On a recent trip to Adjuntas, ORNL researchers met with local business owners to better understand electricity usage patterns. For example, when Ferrari visited a bakery, he learned how many hours the refrigerators had to run for the dough to rise properly. He and Ollis tried to identify the most critical electrical loads so they could design a system that concentrated scarce power where it was needed most.
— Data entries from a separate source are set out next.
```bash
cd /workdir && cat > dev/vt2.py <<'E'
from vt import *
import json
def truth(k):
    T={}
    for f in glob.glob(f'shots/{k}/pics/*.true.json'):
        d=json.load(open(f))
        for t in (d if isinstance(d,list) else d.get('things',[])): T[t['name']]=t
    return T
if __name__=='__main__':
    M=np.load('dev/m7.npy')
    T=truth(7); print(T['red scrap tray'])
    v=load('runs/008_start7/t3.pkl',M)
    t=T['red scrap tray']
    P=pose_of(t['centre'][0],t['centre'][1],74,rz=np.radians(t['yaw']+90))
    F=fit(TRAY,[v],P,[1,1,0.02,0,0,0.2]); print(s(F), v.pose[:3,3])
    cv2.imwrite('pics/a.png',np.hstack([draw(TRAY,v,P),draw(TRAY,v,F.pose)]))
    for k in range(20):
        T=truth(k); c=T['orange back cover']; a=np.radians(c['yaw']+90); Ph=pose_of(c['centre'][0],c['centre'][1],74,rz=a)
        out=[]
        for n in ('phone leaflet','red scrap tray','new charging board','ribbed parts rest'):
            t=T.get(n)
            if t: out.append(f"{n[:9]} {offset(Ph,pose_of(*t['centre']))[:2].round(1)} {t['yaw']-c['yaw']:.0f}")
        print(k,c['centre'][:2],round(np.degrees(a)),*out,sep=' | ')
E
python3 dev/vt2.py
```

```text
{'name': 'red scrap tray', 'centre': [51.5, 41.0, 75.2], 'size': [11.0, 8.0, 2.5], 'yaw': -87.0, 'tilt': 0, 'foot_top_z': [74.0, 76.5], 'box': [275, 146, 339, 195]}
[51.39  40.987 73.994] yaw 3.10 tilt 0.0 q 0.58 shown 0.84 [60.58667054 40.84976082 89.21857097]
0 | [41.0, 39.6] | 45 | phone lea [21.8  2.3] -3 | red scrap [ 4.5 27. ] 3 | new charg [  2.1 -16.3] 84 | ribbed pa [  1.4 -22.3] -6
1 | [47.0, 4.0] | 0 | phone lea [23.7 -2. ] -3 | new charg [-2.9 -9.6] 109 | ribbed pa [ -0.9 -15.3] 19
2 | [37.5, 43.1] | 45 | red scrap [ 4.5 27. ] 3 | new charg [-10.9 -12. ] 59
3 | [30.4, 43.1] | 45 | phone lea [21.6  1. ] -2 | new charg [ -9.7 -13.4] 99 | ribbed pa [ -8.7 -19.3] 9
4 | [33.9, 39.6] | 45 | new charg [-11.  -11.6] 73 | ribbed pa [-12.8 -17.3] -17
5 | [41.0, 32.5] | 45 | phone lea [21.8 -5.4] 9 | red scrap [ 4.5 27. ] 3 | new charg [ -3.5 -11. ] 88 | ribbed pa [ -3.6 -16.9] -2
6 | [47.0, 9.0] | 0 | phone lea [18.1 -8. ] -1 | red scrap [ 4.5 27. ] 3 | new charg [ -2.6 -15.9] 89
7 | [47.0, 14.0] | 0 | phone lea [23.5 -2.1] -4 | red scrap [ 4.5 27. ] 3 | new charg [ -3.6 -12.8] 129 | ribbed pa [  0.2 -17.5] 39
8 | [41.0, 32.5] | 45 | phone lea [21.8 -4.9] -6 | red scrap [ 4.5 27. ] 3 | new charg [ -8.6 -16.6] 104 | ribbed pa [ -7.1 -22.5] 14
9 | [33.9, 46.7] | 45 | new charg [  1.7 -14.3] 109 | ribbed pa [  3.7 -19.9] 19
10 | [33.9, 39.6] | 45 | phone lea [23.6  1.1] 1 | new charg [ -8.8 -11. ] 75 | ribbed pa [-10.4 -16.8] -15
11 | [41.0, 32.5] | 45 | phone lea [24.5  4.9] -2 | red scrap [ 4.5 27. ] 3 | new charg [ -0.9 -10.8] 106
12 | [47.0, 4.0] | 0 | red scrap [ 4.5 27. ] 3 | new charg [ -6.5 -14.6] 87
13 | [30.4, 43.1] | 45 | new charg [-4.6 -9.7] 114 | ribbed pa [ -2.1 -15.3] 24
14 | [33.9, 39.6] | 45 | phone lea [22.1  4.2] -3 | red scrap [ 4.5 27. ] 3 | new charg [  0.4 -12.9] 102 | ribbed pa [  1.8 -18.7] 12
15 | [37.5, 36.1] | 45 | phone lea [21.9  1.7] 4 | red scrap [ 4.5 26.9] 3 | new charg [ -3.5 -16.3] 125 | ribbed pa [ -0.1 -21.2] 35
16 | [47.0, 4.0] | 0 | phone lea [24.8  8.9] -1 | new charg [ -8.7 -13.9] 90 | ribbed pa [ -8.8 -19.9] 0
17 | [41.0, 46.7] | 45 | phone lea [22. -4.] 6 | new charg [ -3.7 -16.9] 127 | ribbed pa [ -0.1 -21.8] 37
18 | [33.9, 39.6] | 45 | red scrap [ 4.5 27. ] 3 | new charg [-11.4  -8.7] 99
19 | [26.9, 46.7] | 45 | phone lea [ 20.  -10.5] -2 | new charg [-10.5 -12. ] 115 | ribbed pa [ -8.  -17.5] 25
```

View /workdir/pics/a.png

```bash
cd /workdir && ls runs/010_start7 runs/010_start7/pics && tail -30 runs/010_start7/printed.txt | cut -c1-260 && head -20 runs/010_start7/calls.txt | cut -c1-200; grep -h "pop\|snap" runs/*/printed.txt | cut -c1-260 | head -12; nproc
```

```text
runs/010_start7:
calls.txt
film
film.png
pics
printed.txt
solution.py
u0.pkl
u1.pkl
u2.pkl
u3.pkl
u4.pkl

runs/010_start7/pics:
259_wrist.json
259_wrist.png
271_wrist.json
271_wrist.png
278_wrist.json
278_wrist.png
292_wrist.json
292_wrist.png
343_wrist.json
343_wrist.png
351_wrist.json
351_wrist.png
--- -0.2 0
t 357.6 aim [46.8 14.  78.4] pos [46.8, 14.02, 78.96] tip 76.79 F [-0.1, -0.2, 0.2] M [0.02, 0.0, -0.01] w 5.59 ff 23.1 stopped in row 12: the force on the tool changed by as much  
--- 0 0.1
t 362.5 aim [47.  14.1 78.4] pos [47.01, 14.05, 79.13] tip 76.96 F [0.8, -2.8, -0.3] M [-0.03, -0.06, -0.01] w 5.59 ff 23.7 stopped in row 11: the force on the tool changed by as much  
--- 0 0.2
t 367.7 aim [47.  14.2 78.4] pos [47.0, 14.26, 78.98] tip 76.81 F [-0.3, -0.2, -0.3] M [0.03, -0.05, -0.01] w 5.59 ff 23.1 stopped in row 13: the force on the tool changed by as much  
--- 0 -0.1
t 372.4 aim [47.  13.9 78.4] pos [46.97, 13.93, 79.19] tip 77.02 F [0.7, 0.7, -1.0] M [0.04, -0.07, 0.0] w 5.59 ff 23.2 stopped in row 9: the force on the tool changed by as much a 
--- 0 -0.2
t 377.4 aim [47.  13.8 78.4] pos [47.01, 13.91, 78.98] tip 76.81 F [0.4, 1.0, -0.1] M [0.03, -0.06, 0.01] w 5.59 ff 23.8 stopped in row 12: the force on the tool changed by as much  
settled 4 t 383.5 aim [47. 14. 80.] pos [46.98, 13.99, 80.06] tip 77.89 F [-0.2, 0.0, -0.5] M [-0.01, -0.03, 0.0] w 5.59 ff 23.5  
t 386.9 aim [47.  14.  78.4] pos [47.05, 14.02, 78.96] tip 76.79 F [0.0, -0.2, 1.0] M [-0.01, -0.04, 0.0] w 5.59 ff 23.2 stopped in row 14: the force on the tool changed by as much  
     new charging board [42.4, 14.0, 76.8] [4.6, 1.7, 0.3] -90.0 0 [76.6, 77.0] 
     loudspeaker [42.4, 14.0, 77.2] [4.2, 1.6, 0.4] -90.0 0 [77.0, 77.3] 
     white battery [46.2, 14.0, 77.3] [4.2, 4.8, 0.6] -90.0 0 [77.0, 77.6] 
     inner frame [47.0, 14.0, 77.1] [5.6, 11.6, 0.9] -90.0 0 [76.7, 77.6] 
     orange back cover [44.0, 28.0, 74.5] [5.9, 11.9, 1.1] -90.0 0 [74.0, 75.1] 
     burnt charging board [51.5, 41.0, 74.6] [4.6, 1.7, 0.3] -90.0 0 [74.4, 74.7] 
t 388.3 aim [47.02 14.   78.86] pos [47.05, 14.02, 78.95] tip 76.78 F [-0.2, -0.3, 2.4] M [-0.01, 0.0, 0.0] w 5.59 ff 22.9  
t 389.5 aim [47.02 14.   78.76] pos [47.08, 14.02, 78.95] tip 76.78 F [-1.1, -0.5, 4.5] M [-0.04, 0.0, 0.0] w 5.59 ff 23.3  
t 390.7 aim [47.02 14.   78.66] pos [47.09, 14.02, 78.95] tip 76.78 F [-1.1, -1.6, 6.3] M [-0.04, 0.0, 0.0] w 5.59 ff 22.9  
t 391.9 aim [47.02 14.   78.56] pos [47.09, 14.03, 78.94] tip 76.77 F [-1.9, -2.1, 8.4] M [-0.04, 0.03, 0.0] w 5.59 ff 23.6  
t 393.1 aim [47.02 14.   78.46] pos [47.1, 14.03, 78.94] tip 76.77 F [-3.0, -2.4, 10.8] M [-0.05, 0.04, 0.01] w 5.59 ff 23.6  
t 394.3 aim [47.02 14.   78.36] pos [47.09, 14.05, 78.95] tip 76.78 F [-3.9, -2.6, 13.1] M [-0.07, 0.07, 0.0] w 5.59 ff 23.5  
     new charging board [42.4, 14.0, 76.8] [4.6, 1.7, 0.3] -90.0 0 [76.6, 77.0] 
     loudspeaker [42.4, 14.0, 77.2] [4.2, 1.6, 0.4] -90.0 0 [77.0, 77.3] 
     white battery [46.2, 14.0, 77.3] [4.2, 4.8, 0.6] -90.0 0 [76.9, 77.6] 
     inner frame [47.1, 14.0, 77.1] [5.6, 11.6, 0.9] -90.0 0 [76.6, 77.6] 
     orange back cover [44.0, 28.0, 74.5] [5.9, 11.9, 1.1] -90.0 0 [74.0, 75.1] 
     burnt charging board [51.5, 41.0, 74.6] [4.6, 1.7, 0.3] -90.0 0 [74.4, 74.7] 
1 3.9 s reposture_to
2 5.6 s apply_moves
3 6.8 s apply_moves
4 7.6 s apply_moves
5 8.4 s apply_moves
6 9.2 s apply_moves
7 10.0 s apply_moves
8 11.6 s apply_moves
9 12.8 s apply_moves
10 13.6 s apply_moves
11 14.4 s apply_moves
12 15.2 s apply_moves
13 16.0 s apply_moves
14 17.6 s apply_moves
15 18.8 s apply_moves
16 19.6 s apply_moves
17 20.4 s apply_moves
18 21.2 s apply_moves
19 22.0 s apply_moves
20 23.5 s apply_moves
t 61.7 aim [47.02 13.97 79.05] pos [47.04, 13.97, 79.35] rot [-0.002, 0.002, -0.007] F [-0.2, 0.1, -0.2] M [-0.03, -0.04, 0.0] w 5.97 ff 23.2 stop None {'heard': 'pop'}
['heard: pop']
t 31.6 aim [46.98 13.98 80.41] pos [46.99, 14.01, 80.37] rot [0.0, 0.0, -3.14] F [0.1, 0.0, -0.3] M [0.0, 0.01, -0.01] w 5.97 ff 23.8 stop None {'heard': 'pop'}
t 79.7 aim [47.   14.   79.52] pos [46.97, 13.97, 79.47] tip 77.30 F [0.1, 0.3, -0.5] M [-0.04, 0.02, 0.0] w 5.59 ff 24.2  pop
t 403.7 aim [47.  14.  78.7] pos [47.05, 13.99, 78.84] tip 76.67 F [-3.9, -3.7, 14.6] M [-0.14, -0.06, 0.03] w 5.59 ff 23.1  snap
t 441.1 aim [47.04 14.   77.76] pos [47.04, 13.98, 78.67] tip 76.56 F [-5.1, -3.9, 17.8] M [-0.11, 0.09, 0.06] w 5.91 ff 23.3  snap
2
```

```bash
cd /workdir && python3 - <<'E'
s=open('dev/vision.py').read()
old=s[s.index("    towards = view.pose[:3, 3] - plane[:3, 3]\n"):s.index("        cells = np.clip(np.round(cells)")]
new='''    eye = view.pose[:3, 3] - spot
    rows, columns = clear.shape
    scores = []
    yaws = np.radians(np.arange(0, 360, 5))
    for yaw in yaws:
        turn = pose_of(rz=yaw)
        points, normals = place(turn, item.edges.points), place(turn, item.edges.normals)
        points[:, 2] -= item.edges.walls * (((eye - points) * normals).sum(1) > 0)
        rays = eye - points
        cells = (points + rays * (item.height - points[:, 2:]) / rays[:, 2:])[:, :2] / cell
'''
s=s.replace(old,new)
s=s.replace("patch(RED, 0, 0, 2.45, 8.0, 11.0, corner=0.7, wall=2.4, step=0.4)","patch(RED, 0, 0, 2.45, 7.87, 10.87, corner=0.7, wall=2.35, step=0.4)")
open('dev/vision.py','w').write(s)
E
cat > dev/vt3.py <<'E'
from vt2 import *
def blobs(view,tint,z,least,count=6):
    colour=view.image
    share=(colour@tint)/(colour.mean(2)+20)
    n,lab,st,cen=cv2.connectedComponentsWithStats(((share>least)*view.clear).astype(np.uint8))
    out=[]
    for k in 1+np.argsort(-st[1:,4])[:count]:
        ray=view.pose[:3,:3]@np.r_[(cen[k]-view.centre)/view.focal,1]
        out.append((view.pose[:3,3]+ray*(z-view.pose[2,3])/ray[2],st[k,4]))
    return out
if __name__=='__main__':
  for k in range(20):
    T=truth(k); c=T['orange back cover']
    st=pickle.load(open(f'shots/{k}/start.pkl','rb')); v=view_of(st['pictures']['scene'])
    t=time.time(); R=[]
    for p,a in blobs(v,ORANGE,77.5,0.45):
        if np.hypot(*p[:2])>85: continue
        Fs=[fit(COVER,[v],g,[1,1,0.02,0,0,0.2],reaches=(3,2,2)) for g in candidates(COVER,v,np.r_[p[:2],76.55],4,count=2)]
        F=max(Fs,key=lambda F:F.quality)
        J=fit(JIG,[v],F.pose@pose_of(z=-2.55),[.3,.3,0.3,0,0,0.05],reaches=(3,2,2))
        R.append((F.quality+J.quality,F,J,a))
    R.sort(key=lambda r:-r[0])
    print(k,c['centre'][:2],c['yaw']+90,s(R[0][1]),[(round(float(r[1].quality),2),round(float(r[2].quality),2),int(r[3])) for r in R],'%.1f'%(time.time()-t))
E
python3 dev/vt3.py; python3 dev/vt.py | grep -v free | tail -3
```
“I hope this will help not only manage microgrids, but also protect critical components like energy storage,” said Massol-Deya, a professor at the University of Puerto Rico Mayaguez, or UPRM.
Revenue from community-owned microgrids will fund their maintenance and expansion, as well as the installation of standalone solar systems for Adjuntas’ most disadvantaged residents, he said.
A sense of urgency
Fabio Andrade is a UPRM professor of engineering and visiting scientist at ORNL collaborating on the Adjuntas project. His students model strategies, tools, and algorithms to share solar energy among microgrid users. UPRM fellow Gerson Beauchamp has students analyze solar equipment and predict how much energy it will produce. Beauchamp said that at current electricity prices, businesses can save up to $78,000 a year by purchasing solar power from microgrids.
Ferrari incorporates input from UPRM colleagues into simulations that are being tested live with actual microgrid equipment at DOE’s Center for Grid Research Integration and Deployment, or GRID-C, at ORNL. The next step is to run the configuration on a brand new networked test bed of the facility for microgrids. In another year, the orchestra will be housed in Adjuntas.
While the ORNL-derived technology could be a real lifesaver in Puerto Rico, it also has broader potential to enable microgrids to play a key role in the global grid of the future. Smart microgrids incorporating renewable energy are poised to improve grid resilience and resilience while supporting vital decarbonisation efforts.
“Orchestrator includes a framework of algorithms that can be extended and deployed across multiple microgrids at any site,” Ollis said. “They can provide more reliable electricity to many off-grid rural communities. I want to see a future where hundreds of micro-grids work together to protect critical infrastructure at local, regional and national levels.”
ORNL’s work on the Adjuntas project is funded through DOE’s Office of Solar Energy Technologies. Much of the design, configuration, and testing of the microgrid orchestration occurs at the COMMANDER (Coordination of Multiple Microgrids and Grid Distributed Energy Resources) microgrid test bed, part of the GRID-C facility funded by DOE’s Office of the Electric Power.
Other members of the ORNL team working on the Adjuntas microgrids project are Quodong Liu, Aditya Sundararajan, Mohammed M. Olama, and Yang Chen. Additional academic partners include the University of Central Florida and the University of Tennessee.
UT-Battelle operates Oak Ridge National Laboratory for the US Department of Energy’s Office of Science. As the single largest supporter of fundamental research in the physical sciences in the United States, the Office of Science is working to solve some of the most pressing problems of our time. For more information, visit https://energy.gov/science.
Translation credit: Max Ferrari, ORNL.